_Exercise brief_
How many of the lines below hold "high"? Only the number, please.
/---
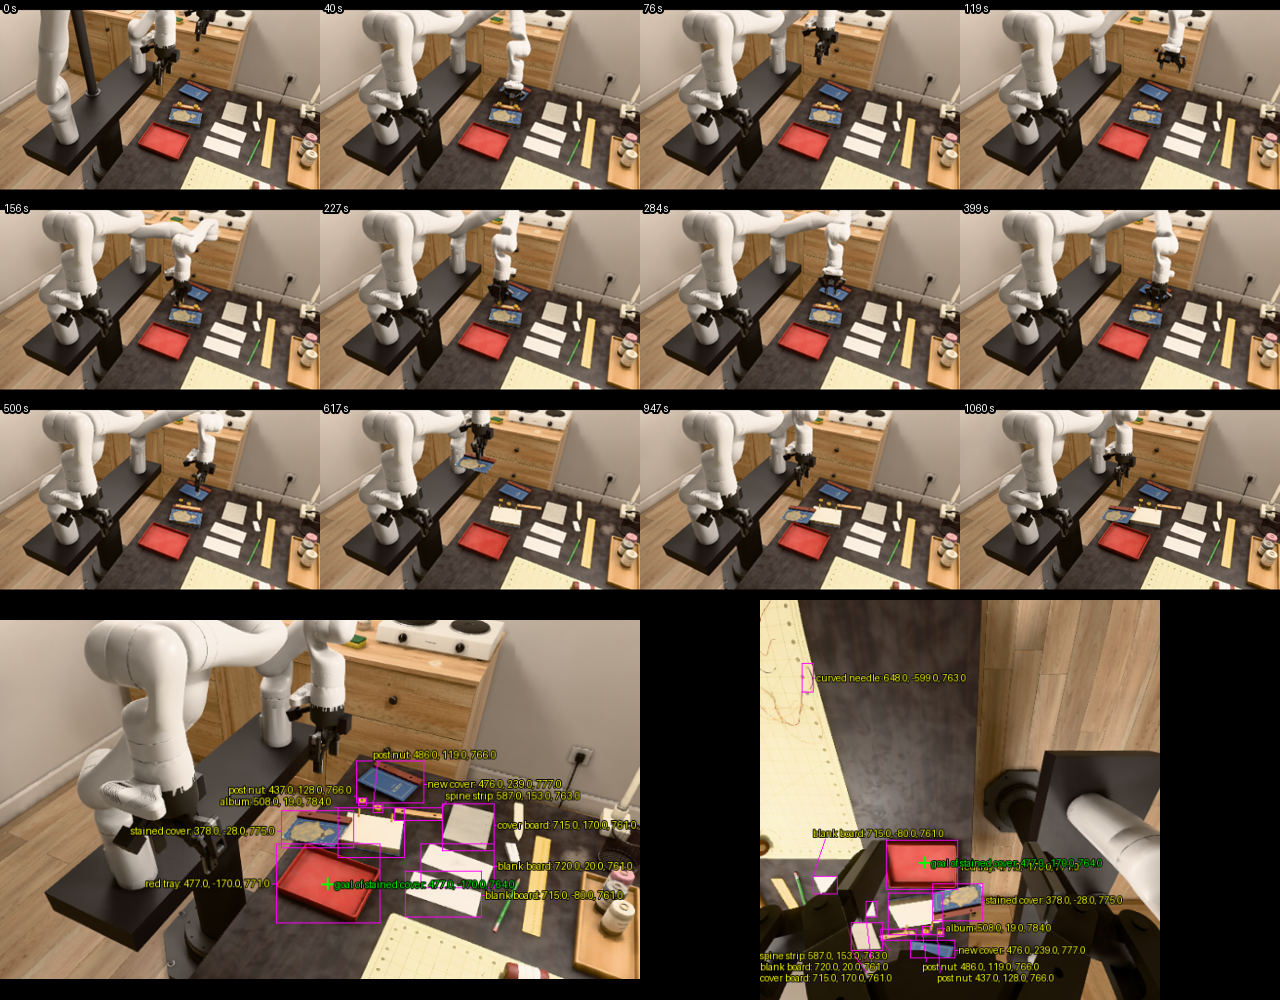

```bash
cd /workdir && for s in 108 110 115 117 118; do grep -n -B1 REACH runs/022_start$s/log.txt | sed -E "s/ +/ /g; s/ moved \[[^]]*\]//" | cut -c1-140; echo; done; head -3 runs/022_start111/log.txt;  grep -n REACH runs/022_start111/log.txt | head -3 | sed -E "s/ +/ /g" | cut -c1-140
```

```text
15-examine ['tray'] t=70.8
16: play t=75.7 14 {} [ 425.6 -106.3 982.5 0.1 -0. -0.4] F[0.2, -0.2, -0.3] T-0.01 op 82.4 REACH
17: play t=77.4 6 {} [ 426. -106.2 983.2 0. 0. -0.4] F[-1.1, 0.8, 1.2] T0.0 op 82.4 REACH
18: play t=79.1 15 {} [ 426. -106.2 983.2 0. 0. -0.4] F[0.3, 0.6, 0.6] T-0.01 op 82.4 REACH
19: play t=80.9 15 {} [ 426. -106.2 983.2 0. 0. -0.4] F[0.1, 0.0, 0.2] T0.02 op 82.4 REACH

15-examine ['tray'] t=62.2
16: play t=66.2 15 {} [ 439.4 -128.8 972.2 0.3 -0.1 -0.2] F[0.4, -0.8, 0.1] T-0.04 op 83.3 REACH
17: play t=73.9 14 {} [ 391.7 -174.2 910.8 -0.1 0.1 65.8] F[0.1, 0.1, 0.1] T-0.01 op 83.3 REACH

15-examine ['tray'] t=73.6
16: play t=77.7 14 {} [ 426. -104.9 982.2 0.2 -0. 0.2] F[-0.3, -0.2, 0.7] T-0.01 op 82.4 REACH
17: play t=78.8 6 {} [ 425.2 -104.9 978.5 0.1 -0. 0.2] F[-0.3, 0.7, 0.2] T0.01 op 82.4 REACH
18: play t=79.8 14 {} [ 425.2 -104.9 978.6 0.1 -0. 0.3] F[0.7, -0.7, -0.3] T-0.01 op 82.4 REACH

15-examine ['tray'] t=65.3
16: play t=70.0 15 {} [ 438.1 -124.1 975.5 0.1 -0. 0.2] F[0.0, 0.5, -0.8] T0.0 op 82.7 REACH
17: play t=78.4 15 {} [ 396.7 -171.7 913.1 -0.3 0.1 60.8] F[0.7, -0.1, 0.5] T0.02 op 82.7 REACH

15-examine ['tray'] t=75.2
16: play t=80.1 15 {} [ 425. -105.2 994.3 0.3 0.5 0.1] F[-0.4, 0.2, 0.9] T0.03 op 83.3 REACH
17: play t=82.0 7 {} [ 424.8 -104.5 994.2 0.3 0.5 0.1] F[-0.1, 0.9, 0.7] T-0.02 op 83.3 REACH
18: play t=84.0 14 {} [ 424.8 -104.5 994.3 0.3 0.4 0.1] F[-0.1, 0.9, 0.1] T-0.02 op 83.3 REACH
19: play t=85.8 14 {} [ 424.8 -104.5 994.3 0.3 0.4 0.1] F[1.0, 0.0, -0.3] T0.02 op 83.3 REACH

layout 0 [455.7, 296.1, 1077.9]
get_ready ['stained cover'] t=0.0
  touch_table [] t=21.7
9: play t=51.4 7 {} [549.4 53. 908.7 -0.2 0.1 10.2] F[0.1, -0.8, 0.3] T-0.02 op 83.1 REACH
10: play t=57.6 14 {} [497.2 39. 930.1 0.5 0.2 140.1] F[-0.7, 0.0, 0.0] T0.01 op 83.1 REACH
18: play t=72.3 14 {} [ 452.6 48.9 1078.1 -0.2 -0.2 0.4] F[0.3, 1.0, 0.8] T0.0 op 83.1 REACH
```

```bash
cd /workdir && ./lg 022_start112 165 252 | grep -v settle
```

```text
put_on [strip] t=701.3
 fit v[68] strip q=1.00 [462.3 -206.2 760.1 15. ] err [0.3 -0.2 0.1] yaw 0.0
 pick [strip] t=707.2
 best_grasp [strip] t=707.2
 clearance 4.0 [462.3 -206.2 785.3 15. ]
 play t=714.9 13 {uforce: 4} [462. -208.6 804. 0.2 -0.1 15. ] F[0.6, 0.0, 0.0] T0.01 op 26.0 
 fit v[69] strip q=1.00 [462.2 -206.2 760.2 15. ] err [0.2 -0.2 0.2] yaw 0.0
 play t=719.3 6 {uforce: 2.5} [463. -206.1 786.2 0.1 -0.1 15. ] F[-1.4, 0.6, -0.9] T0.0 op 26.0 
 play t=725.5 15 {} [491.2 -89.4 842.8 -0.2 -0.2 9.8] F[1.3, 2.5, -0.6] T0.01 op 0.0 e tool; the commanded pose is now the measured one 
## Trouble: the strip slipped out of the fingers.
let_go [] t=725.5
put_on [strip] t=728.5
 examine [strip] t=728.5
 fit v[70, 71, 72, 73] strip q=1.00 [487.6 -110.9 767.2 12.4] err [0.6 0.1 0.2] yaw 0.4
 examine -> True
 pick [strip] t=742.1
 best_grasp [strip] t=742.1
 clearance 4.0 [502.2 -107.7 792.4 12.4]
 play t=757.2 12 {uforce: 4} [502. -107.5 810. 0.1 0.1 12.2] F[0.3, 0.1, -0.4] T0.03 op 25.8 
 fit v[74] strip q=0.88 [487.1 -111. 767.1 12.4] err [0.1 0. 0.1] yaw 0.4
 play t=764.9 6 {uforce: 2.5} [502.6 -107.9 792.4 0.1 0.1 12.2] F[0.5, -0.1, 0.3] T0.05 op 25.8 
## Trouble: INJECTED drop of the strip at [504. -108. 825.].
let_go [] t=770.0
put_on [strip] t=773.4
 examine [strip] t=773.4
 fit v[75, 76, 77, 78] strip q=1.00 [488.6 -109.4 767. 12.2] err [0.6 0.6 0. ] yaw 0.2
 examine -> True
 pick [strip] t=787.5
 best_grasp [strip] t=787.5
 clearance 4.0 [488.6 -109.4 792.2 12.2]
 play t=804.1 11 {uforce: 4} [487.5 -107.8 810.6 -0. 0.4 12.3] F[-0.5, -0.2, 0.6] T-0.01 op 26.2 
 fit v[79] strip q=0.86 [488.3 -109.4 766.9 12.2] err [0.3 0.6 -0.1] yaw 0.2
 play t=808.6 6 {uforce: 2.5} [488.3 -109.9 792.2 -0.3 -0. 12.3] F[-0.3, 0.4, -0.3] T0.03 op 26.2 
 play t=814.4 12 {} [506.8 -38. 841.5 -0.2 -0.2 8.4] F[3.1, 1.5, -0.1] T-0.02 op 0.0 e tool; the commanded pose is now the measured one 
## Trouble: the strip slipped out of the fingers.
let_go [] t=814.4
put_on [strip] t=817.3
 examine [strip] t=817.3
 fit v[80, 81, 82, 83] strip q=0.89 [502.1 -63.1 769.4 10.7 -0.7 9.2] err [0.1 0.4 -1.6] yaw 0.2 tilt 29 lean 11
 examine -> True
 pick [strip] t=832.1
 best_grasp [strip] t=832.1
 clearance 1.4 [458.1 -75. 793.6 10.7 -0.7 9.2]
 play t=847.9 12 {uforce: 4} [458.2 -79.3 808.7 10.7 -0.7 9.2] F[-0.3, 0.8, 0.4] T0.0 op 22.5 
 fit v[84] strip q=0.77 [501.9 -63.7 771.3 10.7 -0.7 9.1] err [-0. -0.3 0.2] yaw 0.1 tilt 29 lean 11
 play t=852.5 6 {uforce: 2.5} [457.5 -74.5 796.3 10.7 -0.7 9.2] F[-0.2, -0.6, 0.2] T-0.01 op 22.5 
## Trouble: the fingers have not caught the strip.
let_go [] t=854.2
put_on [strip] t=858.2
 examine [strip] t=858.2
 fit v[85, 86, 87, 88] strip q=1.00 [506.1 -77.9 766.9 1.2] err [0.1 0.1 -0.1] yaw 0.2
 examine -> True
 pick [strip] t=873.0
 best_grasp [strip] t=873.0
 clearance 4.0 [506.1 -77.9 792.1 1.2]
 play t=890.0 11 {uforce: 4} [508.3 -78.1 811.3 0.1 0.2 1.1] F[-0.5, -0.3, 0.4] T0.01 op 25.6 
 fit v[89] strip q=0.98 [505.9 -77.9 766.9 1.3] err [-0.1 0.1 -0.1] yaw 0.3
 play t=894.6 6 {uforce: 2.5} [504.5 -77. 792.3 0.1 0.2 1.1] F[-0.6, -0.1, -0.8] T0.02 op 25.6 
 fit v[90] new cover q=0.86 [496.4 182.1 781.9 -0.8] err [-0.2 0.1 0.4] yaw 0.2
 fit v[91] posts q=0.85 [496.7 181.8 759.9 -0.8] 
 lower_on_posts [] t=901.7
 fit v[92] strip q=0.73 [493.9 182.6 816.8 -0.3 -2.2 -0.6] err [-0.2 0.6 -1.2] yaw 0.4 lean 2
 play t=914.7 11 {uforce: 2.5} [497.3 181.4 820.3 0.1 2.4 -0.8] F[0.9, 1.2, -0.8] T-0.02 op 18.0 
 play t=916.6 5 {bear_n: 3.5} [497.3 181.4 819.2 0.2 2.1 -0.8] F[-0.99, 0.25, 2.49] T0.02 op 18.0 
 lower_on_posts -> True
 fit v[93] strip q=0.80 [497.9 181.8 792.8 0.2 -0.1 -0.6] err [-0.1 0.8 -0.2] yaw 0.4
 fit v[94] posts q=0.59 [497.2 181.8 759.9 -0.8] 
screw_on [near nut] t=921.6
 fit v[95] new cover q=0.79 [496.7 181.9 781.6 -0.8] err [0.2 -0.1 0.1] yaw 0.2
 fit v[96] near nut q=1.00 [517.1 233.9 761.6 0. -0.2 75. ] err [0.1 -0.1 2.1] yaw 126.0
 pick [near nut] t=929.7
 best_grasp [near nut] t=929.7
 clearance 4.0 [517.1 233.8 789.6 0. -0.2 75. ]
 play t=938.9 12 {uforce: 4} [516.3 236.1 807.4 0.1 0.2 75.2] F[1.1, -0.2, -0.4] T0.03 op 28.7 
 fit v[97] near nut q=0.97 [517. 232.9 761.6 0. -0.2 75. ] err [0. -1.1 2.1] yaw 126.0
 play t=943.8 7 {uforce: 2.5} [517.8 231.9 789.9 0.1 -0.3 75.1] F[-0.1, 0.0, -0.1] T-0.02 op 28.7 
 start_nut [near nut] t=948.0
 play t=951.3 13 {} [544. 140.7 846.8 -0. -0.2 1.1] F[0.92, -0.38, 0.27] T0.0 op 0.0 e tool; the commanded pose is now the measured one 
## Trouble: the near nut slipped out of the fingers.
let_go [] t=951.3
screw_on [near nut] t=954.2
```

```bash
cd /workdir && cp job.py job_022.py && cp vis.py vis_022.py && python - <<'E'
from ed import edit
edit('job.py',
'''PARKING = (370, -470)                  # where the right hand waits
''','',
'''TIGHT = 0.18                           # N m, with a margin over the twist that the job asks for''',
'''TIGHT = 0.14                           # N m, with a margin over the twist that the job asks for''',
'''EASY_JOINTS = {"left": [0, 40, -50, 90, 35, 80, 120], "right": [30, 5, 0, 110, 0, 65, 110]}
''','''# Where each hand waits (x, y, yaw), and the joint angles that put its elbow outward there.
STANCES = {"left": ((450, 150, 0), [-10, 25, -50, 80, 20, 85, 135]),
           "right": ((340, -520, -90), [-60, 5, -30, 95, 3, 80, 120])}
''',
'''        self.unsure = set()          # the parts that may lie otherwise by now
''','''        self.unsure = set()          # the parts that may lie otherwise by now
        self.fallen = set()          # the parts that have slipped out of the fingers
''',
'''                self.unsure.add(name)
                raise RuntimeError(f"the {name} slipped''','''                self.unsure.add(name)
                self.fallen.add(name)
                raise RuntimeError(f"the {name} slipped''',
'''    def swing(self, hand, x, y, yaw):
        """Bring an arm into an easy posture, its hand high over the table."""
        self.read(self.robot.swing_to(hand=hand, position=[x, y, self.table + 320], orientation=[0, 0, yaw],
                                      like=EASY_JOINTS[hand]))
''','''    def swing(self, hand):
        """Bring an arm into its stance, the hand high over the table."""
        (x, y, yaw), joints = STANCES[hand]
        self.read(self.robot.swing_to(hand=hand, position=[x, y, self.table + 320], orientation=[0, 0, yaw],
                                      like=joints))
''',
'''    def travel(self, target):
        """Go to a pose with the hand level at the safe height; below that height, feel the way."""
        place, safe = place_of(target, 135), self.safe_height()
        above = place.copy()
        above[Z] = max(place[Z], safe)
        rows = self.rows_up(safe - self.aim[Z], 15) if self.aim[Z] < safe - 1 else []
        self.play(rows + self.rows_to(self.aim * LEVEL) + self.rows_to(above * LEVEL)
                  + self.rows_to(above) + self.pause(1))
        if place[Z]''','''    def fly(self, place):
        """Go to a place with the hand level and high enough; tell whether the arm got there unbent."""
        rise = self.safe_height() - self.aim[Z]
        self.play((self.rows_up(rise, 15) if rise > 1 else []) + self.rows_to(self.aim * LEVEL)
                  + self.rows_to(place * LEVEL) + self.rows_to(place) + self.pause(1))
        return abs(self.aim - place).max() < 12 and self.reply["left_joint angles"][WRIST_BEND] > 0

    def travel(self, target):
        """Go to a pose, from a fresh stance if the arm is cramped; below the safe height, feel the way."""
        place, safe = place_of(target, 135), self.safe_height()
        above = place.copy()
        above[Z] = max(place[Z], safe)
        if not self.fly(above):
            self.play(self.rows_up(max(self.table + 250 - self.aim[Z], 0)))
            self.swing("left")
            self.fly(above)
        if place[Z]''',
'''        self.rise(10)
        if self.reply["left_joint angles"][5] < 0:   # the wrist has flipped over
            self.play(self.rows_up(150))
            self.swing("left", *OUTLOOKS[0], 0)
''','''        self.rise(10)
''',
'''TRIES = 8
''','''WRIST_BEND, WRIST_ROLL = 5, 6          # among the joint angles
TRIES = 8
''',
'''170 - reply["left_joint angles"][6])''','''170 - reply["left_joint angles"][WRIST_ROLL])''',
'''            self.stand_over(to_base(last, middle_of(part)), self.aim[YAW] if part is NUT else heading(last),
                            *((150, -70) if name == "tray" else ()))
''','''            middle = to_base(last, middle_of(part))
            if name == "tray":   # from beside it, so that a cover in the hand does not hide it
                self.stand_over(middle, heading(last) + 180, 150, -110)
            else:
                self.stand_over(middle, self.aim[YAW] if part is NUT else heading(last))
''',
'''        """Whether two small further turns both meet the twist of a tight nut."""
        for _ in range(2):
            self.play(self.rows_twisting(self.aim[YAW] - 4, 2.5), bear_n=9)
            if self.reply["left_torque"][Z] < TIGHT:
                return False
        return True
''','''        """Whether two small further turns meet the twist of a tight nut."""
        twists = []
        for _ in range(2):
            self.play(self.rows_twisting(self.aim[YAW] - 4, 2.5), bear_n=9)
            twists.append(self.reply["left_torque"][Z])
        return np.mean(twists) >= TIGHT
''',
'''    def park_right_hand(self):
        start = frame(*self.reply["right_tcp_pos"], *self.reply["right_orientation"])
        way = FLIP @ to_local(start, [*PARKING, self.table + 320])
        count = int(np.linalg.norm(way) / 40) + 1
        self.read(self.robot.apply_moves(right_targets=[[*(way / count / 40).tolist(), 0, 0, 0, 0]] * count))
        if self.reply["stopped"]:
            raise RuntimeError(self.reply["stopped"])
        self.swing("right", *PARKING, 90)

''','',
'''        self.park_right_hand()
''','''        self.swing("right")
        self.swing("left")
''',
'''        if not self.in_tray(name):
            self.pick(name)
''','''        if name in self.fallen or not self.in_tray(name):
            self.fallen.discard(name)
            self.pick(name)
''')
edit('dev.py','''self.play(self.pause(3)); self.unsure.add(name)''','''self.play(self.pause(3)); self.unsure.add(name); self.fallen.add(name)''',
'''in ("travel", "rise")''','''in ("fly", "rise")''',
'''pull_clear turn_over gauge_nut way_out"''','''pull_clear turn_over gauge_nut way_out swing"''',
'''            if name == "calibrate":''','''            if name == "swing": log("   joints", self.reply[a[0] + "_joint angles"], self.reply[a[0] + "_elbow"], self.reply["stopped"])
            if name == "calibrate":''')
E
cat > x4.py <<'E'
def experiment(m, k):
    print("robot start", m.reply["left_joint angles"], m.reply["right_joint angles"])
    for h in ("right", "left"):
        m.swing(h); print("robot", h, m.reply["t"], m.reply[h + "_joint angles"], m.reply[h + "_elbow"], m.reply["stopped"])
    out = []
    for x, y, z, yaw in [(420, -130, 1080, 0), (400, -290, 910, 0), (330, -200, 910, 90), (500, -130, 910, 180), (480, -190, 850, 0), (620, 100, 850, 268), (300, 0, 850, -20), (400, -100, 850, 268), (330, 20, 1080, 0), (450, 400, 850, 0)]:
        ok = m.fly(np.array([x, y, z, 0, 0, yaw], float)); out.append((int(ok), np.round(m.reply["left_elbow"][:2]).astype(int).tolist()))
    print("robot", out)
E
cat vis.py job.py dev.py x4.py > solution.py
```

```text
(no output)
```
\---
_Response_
3